In che modo la nuova politica estera americana potrà (o vorrà) influenzare una qualche evoluzione tra Serbia e Kosovo?

In realtà, nonostante i cambi di presidenza, la politica americana temo abbia costruito sottotraccia un consenso bipartisan sullo scambio dei territori: quindi ai serbi i quattro comuni del nord e agli albanesi i tre comuni della valle di Preshevo e in seguito il riconoscimento del Kosovo a chiusura della questione. Però non è detto che dopo lo scambio dei territori veramente le relazioni vengano normalizzate: può darsi di sì, ma può darsi anche di no. Però il ritorno dei fratelli irredenti dei comuni del nord fa comodo, perché nel frattempo c’è qualcosa di concreto ottenuto dopo una guerra persa.

L’Alto rappresentante per la politica estera europea, Kaja Kallas, ha detto che la normalizzazione delle relazioni bilaterali è l’unica via per l’adesione del Kosovo e della Serbia all’Unione europea: come riuscirvi?
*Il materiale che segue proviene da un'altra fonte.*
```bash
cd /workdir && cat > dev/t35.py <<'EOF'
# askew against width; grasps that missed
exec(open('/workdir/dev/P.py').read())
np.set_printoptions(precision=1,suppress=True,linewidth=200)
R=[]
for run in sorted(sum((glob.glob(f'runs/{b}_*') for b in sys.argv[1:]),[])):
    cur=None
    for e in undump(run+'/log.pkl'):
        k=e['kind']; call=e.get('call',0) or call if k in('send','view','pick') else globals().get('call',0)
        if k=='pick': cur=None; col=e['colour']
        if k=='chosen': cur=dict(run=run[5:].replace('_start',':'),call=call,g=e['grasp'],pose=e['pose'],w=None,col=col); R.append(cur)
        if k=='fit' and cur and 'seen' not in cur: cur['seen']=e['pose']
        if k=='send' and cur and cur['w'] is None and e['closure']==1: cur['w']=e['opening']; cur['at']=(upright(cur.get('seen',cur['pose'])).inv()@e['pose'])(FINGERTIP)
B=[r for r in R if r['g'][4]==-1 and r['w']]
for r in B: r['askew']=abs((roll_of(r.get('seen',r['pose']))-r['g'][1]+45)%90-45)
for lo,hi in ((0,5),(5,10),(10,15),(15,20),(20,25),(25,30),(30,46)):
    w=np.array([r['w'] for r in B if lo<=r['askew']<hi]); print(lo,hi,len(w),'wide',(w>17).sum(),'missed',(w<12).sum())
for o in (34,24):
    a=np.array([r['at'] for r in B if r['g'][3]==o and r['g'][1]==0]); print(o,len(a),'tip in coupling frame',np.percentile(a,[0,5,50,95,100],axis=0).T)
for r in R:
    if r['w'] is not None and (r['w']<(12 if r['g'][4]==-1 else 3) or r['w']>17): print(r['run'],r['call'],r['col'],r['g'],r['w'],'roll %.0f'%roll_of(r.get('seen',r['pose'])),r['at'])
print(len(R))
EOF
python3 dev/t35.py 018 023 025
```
La normalizzazione aveva conosciuto un balzo in avanti tattico quando l’Europa aveva seriamente minacciato di tagliare qualunque sussidio. Ho dei seri dubbi che questa Commissione abbia la forza politica di farlo. Parimenti ho dei seri dubbi che i maggiori governi europei, i cinque più grossi, abbiano veramente l’interesse, la forza politica e la volontà di farlo. E comunque, anche tagliando completamente i sussidi, ci vorrebbero tempo e tenacia perché alla fine i due Governi decidano di normalizzare le relazioni. L’arrivo della presidenza Trump da un punto di vista tecnico permette di smuovere le carte sul tavolo da gioco e quindi apre prospettive e sponde che prima non erano immaginabili. Ma se l’Europa è preoccupata per i dazi, figuriamoci se ha voglia di avere una posizione più energica con Belgrado e Pristina. Su quest’ultima capitale non mi pare impossibile un accordo di scambio all’americana e una normalizzazione imposta dalla minaccia di un ritiro della Kfor o anche solo del contingente statunitense, esponendo il Governo kosovaro a una ipotetica minaccia serba, tutta da verificare. Quindi, ribadisco che questa è una Commissione ancora più debole della precedente, che dice delle cose corrette ma poi bisogna vedere se avrà la volontà di farle. E questo è un grosso interrogativo su cui naturalmente tutte le capitali e soprattutto tutti i guastafeste regionali nei Balcani speculano. Speculano perché sanno che con questa presidenza americana comunque ci sono delle aperture (non si sa verso dove). E il gioco non è totalmente determinato dall’Unione europea.